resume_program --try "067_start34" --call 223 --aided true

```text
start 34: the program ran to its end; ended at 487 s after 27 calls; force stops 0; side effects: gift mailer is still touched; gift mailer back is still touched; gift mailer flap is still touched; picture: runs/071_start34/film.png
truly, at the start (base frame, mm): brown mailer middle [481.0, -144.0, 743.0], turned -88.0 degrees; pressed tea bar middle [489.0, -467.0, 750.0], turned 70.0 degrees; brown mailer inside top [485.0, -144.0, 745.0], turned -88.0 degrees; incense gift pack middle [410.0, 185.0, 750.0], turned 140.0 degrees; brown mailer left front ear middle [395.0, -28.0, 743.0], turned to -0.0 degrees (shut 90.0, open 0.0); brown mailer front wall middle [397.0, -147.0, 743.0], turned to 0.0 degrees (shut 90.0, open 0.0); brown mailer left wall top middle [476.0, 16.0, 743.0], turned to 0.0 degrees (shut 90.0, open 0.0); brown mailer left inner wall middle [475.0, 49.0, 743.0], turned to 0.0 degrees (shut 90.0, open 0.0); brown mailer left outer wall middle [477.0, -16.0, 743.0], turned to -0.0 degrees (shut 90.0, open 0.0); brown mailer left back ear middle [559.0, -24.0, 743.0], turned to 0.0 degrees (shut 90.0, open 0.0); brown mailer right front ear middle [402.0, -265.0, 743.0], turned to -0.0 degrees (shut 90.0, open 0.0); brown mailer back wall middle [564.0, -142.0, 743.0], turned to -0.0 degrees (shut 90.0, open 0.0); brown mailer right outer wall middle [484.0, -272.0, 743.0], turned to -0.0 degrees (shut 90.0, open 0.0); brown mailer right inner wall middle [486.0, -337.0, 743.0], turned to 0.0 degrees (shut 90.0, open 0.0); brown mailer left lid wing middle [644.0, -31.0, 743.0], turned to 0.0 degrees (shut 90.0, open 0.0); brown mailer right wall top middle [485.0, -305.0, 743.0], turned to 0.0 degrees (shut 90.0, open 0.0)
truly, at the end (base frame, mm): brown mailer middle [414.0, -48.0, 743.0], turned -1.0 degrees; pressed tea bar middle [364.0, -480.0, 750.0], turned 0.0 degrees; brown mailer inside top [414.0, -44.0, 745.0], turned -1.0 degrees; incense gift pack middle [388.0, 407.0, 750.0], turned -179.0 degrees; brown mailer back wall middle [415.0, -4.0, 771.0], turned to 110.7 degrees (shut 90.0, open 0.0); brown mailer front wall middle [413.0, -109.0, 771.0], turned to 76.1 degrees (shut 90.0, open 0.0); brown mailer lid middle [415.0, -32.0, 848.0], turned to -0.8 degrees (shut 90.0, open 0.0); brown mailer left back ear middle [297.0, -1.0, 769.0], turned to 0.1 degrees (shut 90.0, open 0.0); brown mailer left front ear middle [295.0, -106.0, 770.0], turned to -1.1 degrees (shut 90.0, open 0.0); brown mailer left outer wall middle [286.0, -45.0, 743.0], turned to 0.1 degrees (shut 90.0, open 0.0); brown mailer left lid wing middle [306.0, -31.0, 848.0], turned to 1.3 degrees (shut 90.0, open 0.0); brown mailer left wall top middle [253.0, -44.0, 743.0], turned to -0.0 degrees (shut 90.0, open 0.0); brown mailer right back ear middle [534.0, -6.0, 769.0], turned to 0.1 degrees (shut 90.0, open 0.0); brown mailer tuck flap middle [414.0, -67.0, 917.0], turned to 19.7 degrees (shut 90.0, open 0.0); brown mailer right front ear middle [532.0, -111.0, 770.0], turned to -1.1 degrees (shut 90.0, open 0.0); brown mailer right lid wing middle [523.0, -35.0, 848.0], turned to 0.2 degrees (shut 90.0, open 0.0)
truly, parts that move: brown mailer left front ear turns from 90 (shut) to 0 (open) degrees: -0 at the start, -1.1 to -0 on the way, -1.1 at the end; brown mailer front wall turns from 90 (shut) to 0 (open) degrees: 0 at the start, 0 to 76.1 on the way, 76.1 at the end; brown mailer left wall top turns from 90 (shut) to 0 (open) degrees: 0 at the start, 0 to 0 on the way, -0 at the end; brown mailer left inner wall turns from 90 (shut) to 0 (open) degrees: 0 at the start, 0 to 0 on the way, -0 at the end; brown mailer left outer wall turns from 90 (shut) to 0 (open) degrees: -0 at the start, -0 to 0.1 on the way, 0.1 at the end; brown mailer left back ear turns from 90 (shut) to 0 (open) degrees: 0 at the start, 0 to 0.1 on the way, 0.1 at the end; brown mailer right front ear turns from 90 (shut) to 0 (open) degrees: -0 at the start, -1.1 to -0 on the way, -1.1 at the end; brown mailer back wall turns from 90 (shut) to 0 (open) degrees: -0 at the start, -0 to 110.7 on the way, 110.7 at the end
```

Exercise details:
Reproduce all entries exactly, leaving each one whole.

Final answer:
resume_program --try "067_start34" --call 223 --aided true

```text
start 34: the program ran to its end; ended at 487 s after 27 calls; force stops 0; side effects: gift mailer is still touched; gift mailer back is still touched; gift mailer flap is still touched; picture: runs/071_start34/film.png
truly, at the start (base frame, mm): brown mailer middle [481.0, -144.0, 743.0], turned -88.0 degrees; pressed tea bar middle [489.0, -467.0, 750.0], turned 70.0 degrees; brown mailer inside top [485.0, -144.0, 745.0], turned -88.0 degrees; incense gift pack middle [410.0, 185.0, 750.0], turned 140.0 degrees; brown mailer left front ear middle [395.0, -28.0, 743.0], turned to -0.0 degrees (shut 90.0, open 0.0); brown mailer front wall middle [397.0, -147.0, 743.0], turned to 0.0 degrees (shut 90.0, open 0.0); brown mailer left wall top middle [476.0, 16.0, 743.0], turned to 0.0 degrees (shut 90.0, open 0.0); brown mailer left inner wall middle [475.0, 49.0, 743.0], turned to 0.0 degrees (shut 90.0, open 0.0); brown mailer left outer wall middle [477.0, -16.0, 743.0], turned to -0.0 degrees (shut 90.0, open 0.0); brown mailer left back ear middle [559.0, -24.0, 743.0], turned to 0.0 degrees (shut 90.0, open 0.0); brown mailer right front ear middle [402.0, -265.0, 743.0], turned to -0.0 degrees (shut 90.0, open 0.0); brown mailer back wall middle [564.0, -142.0, 743.0], turned to -0.0 degrees (shut 90.0, open 0.0); brown mailer right outer wall middle [484.0, -272.0, 743.0], turned to -0.0 degrees (shut 90.0, open 0.0); brown mailer right inner wall middle [486.0, -337.0, 743.0], turned to 0.0 degrees (shut 90.0, open 0.0); brown mailer left lid wing middle [644.0, -31.0, 743.0], turned to 0.0 degrees (shut 90.0, open 0.0); brown mailer right wall top middle [485.0, -305.0, 743.0], turned to 0.0 degrees (shut 90.0, open 0.0)
truly, at the end (base frame, mm): brown mailer middle [414.0, -48.0, 743.0], turned -1.0 degrees; pressed tea bar middle [364.0, -480.0, 750.0], turned 0.0 degrees; brown mailer inside top [414.0, -44.0, 745.0], turned -1.0 degrees; incense gift pack middle [388.0, 407.0, 750.0], turned -179.0 degrees; brown mailer back wall middle [415.0, -4.0, 771.0], turned to 110.7 degrees (shut 90.0, open 0.0); brown mailer front wall middle [413.0, -109.0, 771.0], turned to 76.1 degrees (shut 90.0, open 0.0); brown mailer lid middle [415.0, -32.0, 848.0], turned to -0.8 degrees (shut 90.0, open 0.0); brown mailer left back ear middle [297.0, -1.0, 769.0], turned to 0.1 degrees (shut 90.0, open 0.0); brown mailer left front ear middle [295.0, -106.0, 770.0], turned to -1.1 degrees (shut 90.0, open 0.0); brown mailer left outer wall middle [286.0, -45.0, 743.0], turned to 0.1 degrees (shut 90.0, open 0.0); brown mailer left lid wing middle [306.0, -31.0, 848.0], turned to 1.3 degrees (shut 90.0, open 0.0); brown mailer left wall top middle [253.0, -44.0, 743.0], turned to -0.0 degrees (shut 90.0, open 0.0); brown mailer right back ear middle [534.0, -6.0, 769.0], turned to 0.1 degrees (shut 90.0, open 0.0); brown mailer tuck flap middle [414.0, -67.0, 917.0], turned to 19.7 degrees (shut 90.0, open 0.0); brown mailer right front ear middle [532.0, -111.0, 770.0], turned to -1.1 degrees (shut 90.0, open 0.0); brown mailer right lid wing middle [523.0, -35.0, 848.0], turned to 0.2 degrees (shut 90.0, open 0.0)
truly, parts that move: brown mailer left front ear turns from 90 (shut) to 0 (open) degrees: -0 at the start, -1.1 to -0 on the way, -1.1 at the end; brown mailer front wall turns from 90 (shut) to 0 (open) degrees: 0 at the start, 0 to 76.1 on the way, 76.1 at the end; brown mailer left wall top turns from 90 (shut) to 0 (open) degrees: 0 at the start, 0 to 0 on the way, -0 at the end; brown mailer left inner wall turns from 90 (shut) to 0 (open) degrees: 0 at the start, 0 to 0 on the way, -0 at the end; brown mailer left outer wall turns from 90 (shut) to 0 (open) degrees: -0 at the start, -0 to 0.1 on the way, 0.1 at the end; brown mailer left back ear turns from 90 (shut) to 0 (open) degrees: 0 at the start, 0 to 0.1 on the way, 0.1 at the end; brown mailer right front ear turns from 90 (shut) to 0 (open) degrees: -0 at the start, -1.1 to -0 on the way, -1.1 at the end; brown mailer back wall turns from 90 (shut) to 0 (open) degrees: -0 at the start, -0 to 110.7 on the way, 110.7 at the end
```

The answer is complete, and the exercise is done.